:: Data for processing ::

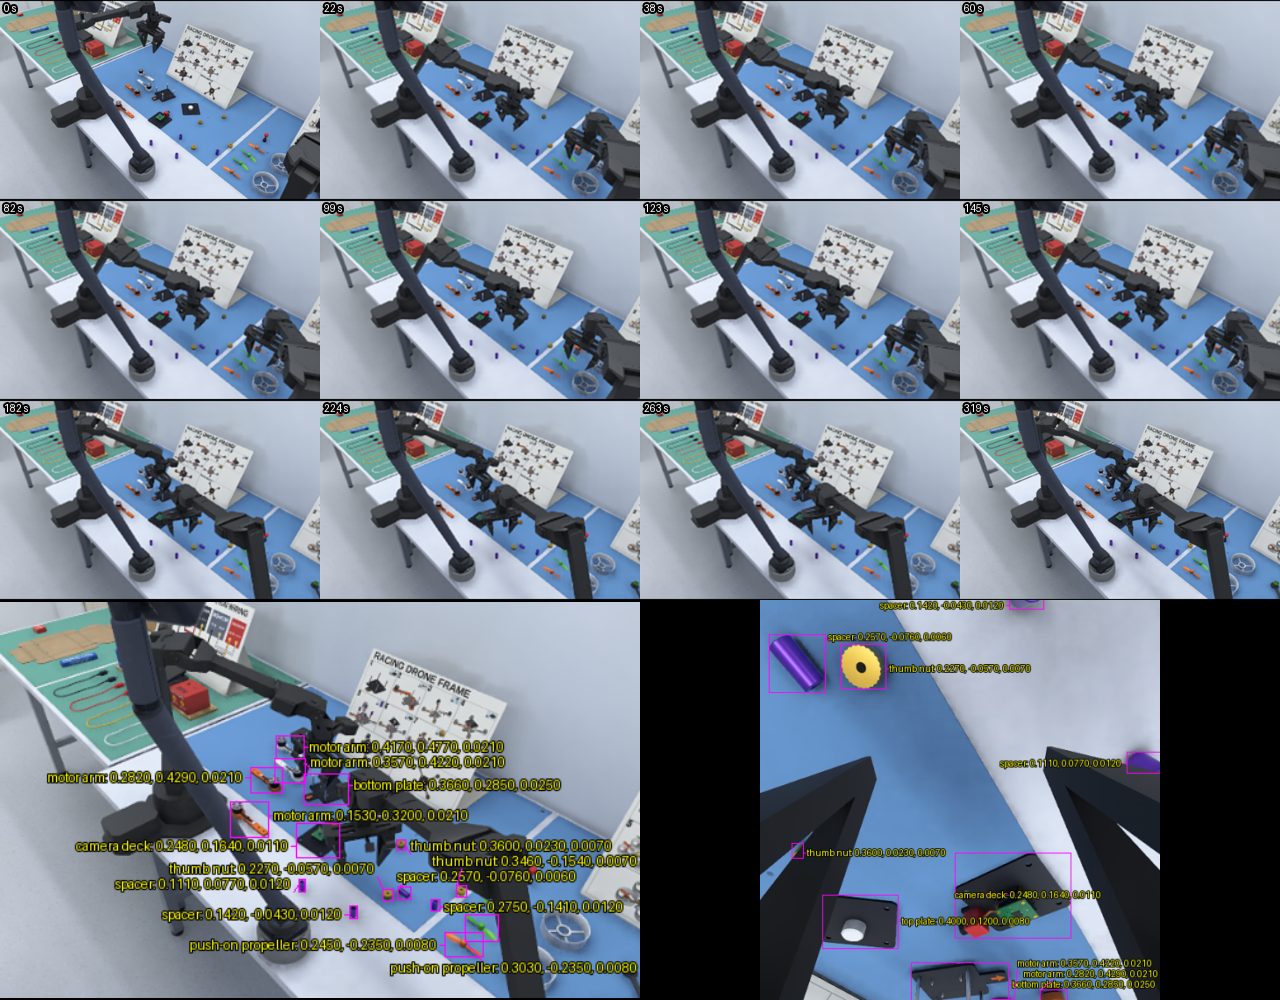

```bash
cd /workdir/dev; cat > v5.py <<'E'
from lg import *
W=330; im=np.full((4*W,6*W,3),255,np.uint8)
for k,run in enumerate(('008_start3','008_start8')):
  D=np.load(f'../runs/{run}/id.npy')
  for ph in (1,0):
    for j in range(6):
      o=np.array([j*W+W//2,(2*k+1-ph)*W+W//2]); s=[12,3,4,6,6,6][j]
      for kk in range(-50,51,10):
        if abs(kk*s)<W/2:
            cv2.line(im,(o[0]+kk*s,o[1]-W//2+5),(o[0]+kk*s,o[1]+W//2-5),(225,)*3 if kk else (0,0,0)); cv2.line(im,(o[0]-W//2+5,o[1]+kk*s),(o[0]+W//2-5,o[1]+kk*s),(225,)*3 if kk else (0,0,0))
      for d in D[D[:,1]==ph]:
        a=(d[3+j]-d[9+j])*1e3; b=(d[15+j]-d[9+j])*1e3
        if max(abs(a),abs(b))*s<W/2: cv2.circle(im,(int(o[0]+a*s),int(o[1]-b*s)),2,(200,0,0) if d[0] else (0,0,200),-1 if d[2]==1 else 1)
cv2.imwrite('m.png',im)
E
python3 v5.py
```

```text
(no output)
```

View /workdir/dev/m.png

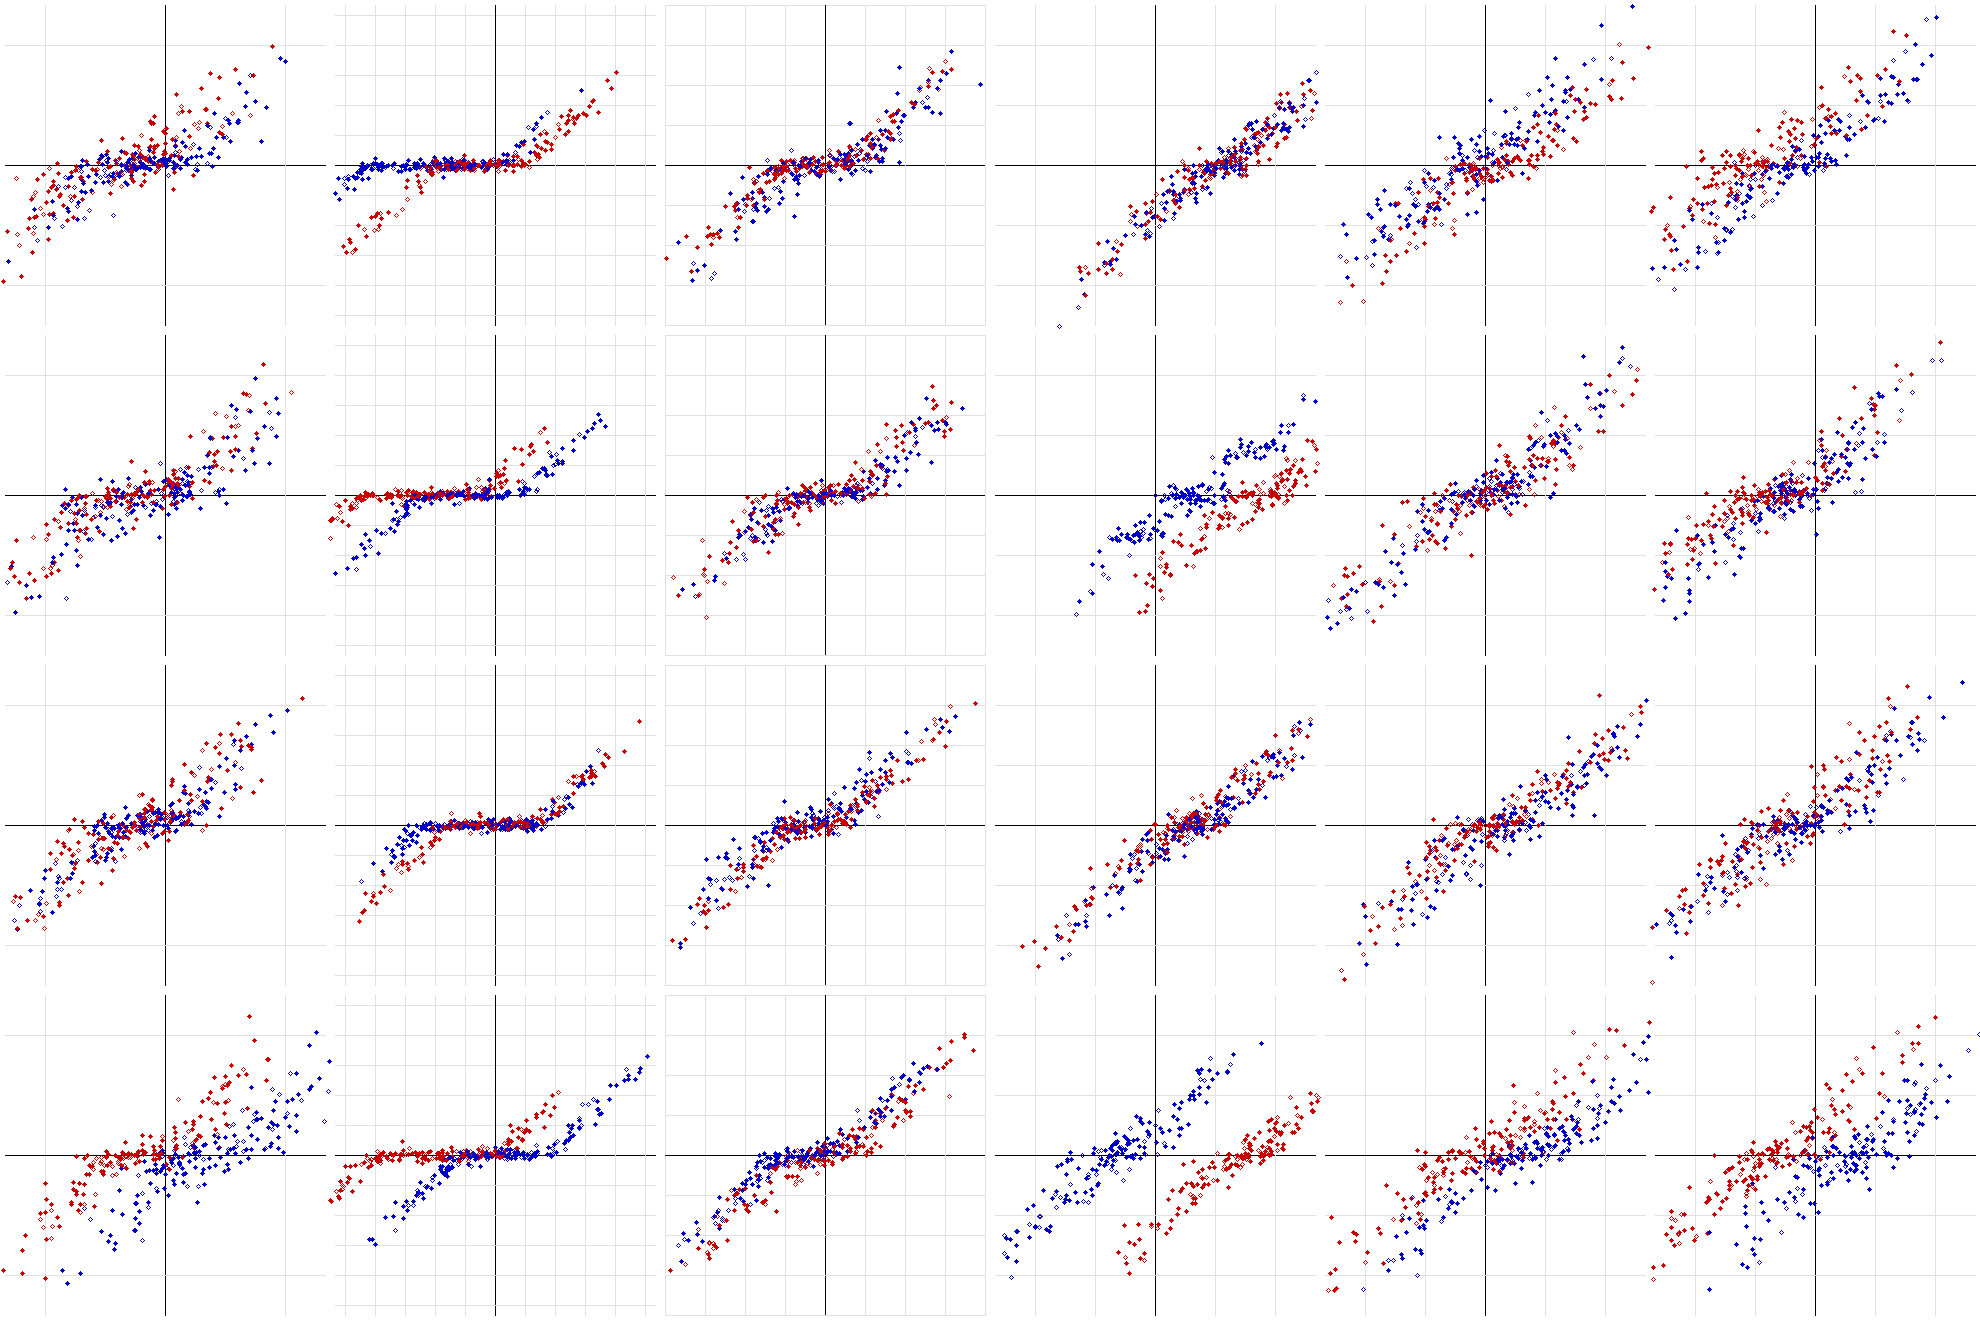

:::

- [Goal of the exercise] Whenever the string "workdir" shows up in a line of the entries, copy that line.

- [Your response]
cd /workdir/dev; cat > v5.py <<'E'
View /workdir/dev/m.png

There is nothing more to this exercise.